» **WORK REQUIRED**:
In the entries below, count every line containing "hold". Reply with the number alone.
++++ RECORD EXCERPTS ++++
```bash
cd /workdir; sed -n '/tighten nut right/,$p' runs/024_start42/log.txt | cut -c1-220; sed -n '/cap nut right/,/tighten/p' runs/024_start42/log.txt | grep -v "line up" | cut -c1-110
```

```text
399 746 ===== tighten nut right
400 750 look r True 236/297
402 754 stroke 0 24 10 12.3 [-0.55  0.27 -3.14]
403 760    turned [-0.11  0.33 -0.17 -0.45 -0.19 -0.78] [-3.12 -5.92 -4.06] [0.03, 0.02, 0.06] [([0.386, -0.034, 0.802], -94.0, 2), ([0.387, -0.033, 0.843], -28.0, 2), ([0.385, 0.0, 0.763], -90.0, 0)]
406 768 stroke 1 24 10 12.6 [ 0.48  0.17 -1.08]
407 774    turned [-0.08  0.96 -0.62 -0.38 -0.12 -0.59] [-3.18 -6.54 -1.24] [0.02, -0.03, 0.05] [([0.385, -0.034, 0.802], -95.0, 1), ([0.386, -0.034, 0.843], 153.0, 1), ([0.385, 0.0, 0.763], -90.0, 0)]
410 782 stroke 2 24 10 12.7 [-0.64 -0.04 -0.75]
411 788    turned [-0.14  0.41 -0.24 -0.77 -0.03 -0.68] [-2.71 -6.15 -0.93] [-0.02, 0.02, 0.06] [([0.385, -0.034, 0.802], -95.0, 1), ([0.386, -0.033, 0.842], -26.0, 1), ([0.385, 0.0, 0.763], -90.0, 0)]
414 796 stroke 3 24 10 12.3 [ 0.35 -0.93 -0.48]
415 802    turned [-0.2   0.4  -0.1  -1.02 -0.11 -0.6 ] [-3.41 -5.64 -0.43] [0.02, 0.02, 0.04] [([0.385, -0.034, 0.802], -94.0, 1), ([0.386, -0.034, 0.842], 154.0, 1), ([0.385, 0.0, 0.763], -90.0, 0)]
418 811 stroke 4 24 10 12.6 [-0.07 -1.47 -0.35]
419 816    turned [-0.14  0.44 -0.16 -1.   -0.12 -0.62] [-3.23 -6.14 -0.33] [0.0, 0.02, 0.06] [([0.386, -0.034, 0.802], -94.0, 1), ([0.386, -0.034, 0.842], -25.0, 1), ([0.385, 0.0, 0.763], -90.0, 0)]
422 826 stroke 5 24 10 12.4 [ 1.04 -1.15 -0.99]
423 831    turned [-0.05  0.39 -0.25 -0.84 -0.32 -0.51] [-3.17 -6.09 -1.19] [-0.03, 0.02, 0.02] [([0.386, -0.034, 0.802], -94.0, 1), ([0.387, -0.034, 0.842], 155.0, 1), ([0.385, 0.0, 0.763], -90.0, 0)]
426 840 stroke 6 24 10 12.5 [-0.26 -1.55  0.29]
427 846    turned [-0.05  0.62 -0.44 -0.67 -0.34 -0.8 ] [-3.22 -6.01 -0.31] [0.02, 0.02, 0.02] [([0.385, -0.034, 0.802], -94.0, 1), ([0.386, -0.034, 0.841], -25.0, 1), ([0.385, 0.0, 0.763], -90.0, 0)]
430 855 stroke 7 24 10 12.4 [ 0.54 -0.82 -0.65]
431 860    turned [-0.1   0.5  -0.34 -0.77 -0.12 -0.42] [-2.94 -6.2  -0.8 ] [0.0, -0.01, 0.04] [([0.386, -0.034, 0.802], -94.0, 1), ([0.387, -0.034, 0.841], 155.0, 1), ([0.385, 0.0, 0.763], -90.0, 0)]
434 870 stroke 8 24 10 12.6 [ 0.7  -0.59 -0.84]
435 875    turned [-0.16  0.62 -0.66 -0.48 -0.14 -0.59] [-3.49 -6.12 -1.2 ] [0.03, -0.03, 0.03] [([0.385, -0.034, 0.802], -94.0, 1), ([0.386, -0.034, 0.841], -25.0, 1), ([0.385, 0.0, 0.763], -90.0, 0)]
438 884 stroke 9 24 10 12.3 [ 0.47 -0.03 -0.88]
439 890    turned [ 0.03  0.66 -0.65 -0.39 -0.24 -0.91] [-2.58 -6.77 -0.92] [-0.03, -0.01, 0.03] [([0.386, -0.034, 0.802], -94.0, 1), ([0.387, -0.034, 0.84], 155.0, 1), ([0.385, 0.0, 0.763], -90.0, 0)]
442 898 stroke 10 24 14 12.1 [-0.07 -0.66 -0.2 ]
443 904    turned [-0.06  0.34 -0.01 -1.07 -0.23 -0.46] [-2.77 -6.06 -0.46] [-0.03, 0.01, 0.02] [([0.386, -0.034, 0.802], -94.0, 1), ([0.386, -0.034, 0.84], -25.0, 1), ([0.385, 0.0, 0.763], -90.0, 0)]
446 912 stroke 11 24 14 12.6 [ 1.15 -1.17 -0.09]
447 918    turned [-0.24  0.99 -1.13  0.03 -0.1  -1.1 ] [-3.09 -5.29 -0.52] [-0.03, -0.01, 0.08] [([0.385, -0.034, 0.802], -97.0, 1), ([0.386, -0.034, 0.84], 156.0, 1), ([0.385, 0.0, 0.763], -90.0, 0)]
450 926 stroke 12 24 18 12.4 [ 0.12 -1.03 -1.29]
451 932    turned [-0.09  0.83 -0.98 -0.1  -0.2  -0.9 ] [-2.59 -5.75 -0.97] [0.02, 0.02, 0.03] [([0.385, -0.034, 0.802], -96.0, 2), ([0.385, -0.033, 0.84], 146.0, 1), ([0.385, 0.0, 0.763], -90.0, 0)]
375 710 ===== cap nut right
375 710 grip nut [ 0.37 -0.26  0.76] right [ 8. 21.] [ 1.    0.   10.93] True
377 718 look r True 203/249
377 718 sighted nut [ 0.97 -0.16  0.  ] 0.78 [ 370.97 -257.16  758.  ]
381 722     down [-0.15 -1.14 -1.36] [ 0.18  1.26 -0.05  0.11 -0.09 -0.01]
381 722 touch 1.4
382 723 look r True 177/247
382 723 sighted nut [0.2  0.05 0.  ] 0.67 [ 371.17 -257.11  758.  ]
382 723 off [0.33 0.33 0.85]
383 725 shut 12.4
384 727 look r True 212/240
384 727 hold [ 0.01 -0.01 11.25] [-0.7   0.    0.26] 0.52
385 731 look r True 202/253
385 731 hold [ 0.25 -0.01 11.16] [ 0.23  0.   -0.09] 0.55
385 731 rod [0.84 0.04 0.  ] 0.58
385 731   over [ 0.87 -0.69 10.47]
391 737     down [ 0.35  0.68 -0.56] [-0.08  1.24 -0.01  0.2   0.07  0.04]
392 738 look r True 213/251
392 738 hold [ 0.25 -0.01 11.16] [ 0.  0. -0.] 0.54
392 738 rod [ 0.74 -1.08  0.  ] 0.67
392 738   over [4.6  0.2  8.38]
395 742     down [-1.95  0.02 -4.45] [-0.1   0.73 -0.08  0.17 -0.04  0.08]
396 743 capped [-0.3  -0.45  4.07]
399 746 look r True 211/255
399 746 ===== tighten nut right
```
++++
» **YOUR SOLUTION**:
3